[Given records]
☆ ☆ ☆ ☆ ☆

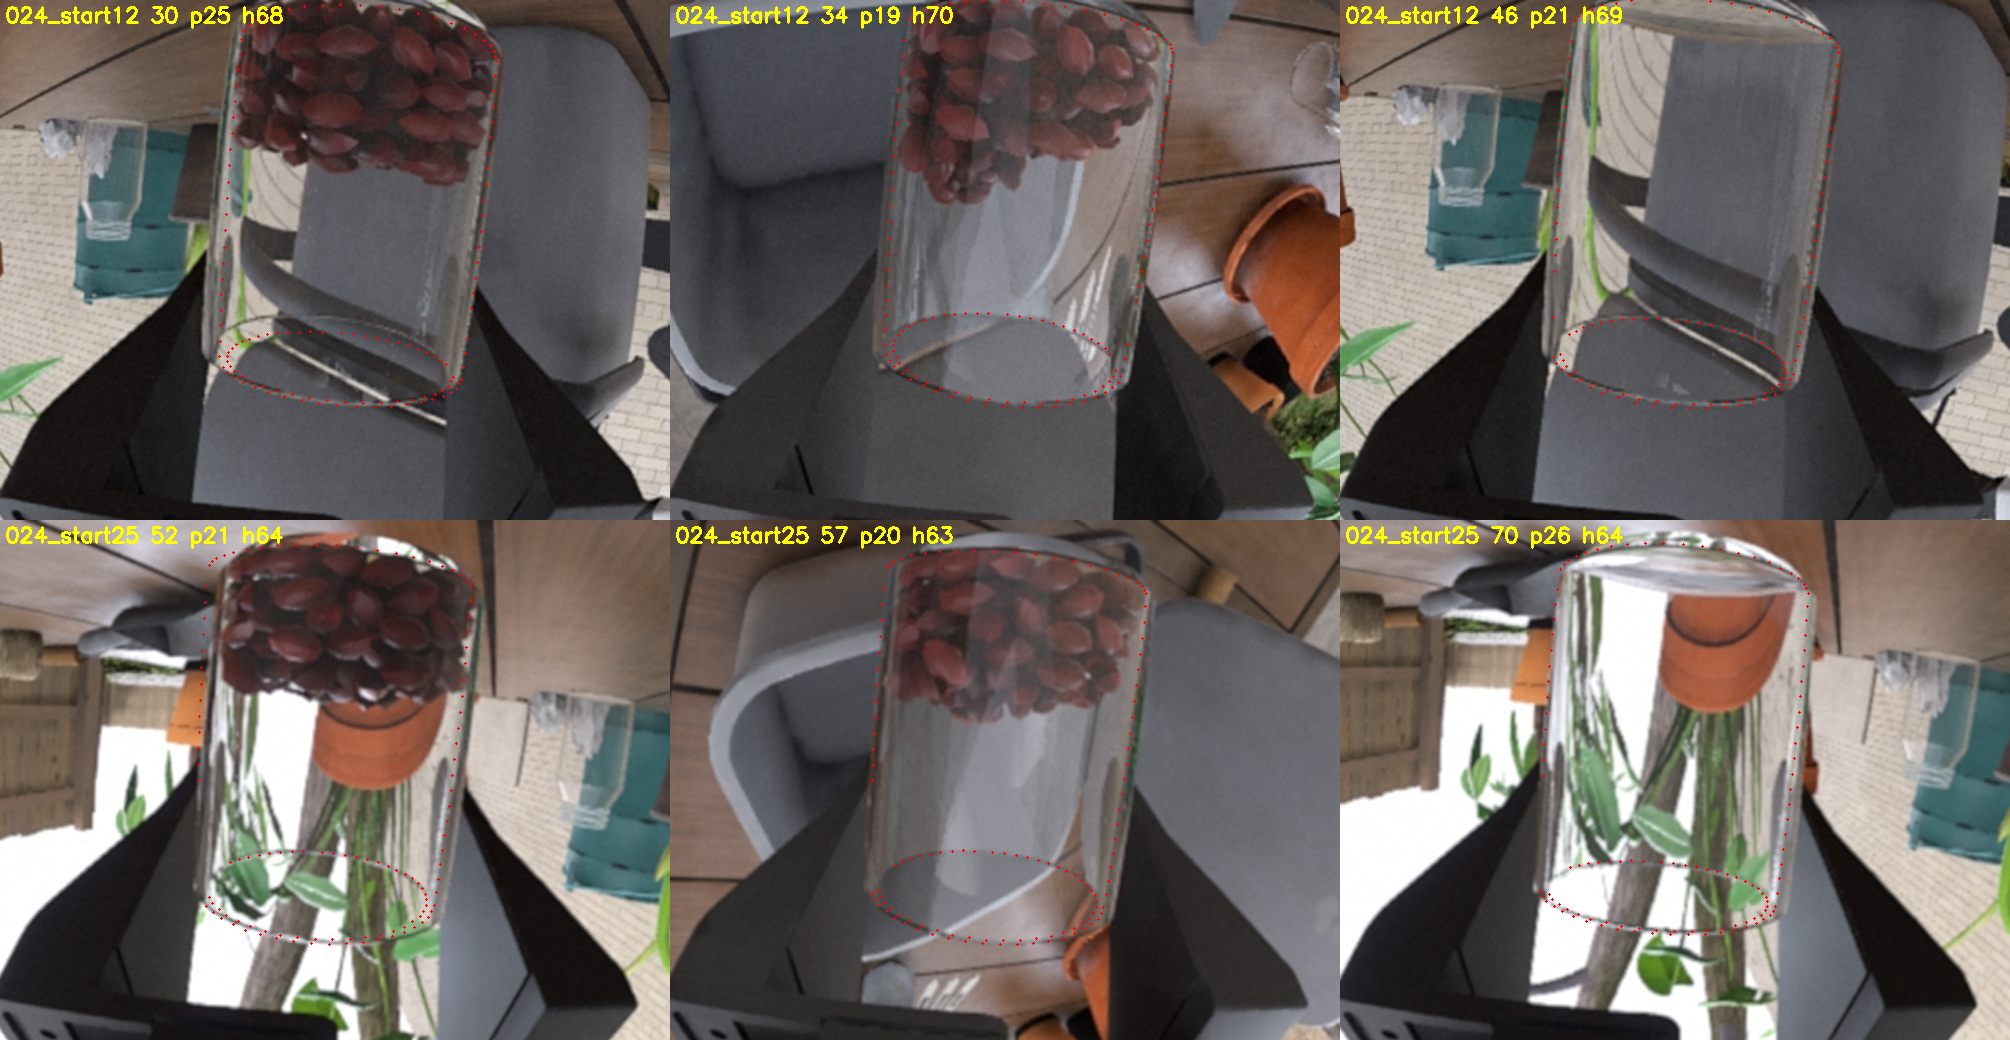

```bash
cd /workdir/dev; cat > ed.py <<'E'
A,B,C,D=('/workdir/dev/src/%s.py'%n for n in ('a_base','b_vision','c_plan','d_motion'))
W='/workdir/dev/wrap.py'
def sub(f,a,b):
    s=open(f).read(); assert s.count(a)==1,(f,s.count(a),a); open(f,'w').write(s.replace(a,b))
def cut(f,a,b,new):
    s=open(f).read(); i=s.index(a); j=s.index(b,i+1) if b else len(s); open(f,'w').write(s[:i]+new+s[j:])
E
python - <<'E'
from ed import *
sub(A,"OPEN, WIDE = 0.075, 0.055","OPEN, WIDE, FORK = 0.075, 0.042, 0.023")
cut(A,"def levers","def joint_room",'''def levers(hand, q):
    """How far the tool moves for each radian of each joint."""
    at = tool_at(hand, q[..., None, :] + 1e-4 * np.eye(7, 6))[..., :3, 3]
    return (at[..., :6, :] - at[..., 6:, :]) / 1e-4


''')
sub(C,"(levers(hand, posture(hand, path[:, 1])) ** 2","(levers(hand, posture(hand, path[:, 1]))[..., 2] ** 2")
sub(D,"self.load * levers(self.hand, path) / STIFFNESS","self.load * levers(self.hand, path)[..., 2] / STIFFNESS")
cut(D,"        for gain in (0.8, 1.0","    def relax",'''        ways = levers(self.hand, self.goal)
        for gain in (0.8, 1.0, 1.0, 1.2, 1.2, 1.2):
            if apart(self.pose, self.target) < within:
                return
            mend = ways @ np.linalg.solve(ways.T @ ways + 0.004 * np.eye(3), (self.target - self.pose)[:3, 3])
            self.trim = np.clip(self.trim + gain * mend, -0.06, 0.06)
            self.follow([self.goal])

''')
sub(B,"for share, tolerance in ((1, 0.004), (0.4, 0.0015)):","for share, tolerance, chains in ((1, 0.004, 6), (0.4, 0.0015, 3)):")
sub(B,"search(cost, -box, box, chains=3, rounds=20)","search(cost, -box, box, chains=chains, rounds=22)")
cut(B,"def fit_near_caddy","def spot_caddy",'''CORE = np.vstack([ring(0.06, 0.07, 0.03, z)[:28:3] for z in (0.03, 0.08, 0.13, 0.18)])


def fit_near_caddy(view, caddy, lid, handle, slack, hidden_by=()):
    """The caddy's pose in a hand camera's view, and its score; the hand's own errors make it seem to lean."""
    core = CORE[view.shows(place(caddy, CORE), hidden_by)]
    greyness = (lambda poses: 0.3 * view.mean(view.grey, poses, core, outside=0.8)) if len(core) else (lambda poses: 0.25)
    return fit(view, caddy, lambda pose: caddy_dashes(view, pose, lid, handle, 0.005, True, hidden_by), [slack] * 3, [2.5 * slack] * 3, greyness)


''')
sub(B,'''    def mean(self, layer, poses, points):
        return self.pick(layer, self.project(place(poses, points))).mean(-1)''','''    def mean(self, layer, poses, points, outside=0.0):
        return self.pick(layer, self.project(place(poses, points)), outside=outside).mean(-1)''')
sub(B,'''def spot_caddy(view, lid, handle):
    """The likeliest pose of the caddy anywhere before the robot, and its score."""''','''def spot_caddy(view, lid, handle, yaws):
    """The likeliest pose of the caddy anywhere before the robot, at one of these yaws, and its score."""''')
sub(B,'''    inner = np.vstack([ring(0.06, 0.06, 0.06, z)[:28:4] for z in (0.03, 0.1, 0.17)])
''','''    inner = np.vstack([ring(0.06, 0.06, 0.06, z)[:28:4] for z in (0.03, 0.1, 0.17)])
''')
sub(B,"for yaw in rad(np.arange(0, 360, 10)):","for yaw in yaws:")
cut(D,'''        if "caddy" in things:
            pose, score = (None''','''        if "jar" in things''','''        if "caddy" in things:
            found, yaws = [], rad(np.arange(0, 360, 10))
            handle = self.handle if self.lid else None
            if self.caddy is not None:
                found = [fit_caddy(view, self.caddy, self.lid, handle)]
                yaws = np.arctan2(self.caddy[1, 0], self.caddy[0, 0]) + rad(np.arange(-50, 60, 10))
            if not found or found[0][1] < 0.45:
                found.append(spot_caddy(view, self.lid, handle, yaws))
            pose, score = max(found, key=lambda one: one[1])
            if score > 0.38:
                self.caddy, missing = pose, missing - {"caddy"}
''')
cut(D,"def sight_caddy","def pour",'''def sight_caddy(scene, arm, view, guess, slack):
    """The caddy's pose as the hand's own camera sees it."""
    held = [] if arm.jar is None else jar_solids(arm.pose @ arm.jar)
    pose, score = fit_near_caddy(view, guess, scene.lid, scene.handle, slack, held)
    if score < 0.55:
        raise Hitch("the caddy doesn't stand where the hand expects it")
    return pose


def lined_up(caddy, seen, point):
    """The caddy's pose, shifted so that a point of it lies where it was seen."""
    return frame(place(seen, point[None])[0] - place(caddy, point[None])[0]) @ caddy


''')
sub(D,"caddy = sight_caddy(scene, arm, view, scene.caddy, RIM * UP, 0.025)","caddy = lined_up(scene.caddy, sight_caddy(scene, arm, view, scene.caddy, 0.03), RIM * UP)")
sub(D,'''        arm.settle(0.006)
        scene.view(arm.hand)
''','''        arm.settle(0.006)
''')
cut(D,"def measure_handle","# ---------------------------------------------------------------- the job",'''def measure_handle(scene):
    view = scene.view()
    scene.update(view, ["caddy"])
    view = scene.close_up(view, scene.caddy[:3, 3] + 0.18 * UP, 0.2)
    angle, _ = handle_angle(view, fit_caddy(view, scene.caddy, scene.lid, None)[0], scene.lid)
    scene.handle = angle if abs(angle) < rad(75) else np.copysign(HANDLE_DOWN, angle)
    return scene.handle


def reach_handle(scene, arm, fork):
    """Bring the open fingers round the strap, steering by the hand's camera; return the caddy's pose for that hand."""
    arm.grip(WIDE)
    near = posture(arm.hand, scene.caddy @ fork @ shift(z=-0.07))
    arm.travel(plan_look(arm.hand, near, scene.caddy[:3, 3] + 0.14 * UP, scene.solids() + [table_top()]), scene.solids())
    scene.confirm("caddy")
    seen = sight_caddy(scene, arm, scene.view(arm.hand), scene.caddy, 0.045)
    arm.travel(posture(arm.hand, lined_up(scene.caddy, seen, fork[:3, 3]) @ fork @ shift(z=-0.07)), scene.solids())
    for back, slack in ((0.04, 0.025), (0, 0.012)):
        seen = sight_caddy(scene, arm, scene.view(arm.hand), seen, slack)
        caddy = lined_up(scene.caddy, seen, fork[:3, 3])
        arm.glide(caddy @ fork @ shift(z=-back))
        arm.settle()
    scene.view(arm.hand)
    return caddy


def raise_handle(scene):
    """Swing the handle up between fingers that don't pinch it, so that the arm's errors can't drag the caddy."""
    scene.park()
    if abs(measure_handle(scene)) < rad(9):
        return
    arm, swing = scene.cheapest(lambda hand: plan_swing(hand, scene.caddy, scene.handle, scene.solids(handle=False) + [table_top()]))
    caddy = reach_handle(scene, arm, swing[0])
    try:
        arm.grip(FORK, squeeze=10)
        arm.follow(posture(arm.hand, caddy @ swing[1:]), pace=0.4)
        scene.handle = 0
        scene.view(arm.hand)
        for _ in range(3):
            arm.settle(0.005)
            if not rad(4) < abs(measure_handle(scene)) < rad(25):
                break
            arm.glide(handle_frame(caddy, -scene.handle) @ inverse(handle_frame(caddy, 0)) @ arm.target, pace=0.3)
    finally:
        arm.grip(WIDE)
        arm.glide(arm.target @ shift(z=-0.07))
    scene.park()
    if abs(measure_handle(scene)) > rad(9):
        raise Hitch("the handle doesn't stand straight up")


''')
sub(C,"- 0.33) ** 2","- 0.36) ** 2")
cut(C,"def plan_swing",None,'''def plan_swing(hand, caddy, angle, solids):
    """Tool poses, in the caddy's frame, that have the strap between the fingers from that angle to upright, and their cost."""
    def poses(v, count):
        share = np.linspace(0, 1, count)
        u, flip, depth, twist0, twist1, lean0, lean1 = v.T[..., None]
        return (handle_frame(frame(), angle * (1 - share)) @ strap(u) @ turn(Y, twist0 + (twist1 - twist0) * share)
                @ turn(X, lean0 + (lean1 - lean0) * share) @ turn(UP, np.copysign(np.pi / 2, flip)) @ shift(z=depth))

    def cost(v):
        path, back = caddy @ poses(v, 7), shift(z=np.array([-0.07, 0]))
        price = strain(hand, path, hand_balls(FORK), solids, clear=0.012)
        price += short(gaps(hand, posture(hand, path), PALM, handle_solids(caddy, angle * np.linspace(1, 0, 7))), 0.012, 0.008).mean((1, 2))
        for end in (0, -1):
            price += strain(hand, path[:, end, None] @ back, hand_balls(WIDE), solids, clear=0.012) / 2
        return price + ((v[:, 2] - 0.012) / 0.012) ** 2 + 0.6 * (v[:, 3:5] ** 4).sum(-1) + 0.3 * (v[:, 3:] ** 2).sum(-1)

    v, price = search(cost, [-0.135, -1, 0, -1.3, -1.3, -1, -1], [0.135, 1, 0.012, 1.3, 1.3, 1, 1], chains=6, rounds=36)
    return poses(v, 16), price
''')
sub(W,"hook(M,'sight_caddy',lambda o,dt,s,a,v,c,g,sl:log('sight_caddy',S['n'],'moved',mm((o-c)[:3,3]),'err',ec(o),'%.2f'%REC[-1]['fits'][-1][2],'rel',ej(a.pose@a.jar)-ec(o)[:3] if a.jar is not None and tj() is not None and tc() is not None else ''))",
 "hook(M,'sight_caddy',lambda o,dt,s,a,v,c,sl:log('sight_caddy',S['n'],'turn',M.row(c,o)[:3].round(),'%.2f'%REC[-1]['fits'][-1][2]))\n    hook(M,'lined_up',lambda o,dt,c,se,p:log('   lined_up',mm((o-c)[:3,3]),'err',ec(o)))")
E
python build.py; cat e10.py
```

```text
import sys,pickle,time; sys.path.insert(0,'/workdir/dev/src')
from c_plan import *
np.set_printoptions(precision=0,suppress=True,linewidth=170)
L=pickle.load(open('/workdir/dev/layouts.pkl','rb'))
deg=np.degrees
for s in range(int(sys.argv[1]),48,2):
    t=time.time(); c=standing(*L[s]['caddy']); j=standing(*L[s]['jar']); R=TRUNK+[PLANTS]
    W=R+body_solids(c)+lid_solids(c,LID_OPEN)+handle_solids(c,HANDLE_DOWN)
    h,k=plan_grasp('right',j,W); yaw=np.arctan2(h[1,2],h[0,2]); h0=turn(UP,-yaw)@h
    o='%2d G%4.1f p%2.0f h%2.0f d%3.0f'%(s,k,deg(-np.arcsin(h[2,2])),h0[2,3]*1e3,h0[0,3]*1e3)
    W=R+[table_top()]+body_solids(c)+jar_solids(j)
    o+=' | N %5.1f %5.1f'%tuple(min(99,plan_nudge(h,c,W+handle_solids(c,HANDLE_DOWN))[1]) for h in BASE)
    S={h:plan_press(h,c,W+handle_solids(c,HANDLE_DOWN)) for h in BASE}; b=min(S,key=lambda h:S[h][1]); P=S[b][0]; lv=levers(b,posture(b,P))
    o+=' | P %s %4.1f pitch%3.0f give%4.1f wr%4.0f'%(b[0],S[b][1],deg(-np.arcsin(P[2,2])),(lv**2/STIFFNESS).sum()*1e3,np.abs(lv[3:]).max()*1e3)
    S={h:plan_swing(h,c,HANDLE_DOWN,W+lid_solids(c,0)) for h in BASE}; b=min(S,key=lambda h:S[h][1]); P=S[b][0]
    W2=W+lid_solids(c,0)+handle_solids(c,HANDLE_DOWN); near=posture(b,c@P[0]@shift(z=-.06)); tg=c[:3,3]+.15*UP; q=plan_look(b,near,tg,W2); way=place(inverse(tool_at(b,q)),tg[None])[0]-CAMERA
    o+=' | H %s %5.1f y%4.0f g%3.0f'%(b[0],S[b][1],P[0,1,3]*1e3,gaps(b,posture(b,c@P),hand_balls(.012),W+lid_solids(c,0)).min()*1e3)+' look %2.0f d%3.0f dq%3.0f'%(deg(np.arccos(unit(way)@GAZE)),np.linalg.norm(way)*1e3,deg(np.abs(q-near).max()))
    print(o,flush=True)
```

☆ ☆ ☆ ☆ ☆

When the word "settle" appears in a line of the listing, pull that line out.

sub(D,'''        arm.settle(0.006)
''','''        arm.settle(0.006)
        arm.settle()
            arm.settle(0.005)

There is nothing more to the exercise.